To put this more tangibly, a leading book publisher in the UK uses our market insights solution to run a series of character and plot diversity surveys with EMEA-based authors. The result is a pulse on how potential readers feel about the diversity represented in the leading characters (or lack thereof) before the books hit the market. This translates to a living, breathing reflection of realities, not biases.
Looking forward, AI will transform these types of pulse studies. Because the entire process is fully automated, powerful insights can be delivered in minutes, not months. While it's easy to leave out this research, the result is higher returns in the long run for having made an informed decision.
It is Built for Agility
Marketers today rely on technology that helps them to fully understand their customers and develop campaigns that meet and resolve their needs on a dime. Particularly as the migration to online channels continues, improvements to the website and mobile app experience are no longer a ‘nice to have’ but a must-have for companies.
That’s where robust technology driven by AI comes into play by empowering organisations to tackle the pandemic and their customers’ changing needs at a faster rate.
This goes beyond UI bugs or flaws in the checkout flow. Organizations are using AI to monitor metrics tied to consumer behavior and to estimate what their reward function looks like i.e. the quality-to-price ratio, what goals they are pursuing, what level of service they seek, and what features are most desirable.
In ecommerce, this might be understanding whether consumers want to save money or buy the high-end brands.
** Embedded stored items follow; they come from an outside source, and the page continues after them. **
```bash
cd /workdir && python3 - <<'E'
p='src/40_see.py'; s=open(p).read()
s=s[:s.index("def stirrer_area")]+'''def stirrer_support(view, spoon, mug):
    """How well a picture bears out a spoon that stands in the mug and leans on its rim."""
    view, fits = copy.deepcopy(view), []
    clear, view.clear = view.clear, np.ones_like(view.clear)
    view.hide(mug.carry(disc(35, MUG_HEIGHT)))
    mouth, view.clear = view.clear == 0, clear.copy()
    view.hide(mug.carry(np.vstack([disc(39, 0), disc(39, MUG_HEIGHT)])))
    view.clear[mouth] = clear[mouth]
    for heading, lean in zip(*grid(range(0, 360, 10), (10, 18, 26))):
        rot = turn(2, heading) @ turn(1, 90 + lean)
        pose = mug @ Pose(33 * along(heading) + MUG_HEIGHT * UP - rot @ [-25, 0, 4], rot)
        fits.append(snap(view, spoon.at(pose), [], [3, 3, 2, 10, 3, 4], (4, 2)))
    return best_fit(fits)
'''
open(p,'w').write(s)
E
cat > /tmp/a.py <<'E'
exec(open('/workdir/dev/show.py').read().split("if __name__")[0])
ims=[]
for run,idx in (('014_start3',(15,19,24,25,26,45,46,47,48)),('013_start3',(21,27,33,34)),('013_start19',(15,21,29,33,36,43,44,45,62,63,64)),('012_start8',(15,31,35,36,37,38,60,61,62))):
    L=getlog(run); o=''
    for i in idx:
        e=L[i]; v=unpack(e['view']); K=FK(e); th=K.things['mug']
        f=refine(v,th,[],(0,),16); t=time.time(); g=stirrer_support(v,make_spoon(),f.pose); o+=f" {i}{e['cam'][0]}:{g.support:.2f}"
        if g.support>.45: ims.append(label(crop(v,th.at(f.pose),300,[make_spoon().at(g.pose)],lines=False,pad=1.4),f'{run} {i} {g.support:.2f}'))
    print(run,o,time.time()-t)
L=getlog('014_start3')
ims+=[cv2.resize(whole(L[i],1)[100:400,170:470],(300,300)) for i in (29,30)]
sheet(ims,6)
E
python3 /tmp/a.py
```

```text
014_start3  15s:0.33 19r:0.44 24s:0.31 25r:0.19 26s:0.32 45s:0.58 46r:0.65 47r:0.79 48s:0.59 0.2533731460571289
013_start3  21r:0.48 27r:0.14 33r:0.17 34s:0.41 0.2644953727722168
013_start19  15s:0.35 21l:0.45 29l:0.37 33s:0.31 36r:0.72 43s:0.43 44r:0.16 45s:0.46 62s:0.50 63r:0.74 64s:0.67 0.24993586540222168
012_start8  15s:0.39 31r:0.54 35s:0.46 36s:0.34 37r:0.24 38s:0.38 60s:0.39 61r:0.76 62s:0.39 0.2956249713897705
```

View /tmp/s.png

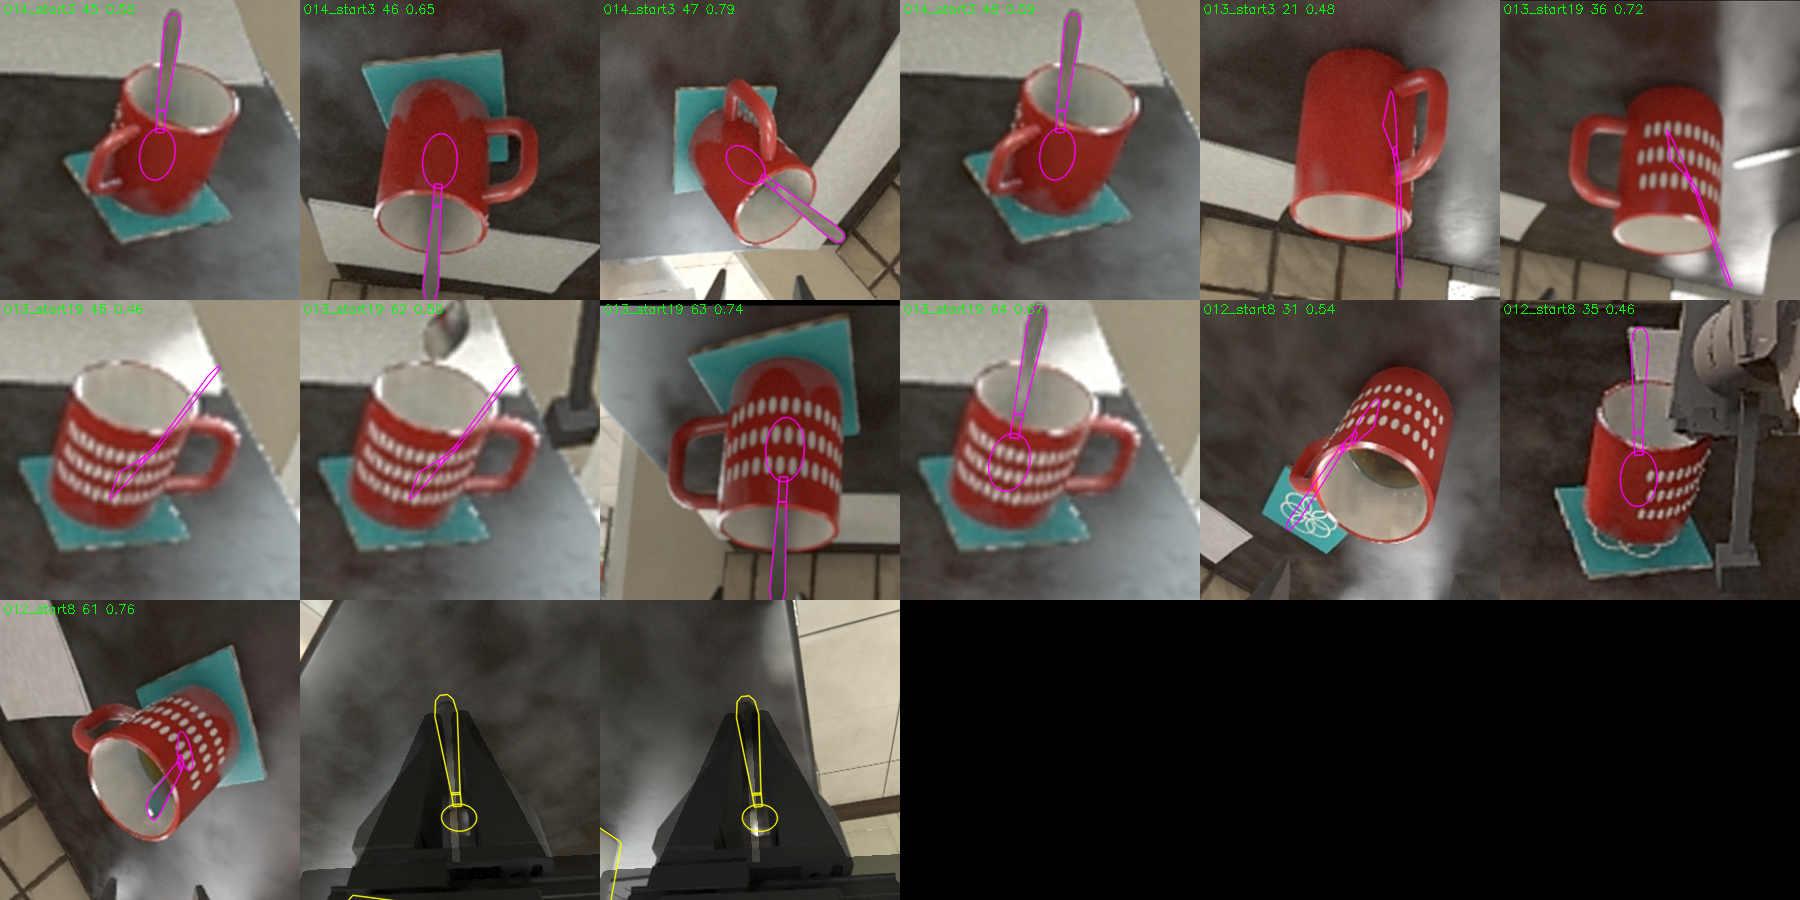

Advanced CX programs detect why people prefer competitive alternatives, what behaviour users exhibit on a site, and why some are less interested in certain features like support chatbots. Once a company obtains this info, they can better understand their prospective and current customers to know who to market to and how.
Modifying and rapidly resolving user frustrations is what separates companies with repeat customers from those with buyers who run hard and fast in the other direction after their first shopping experience.
Every business is different, but investing in AI-powered technology can help them take action and automate and refine processes easier than on their own. Asking the right questions brings out the best insights that will drive improvements forward in no time.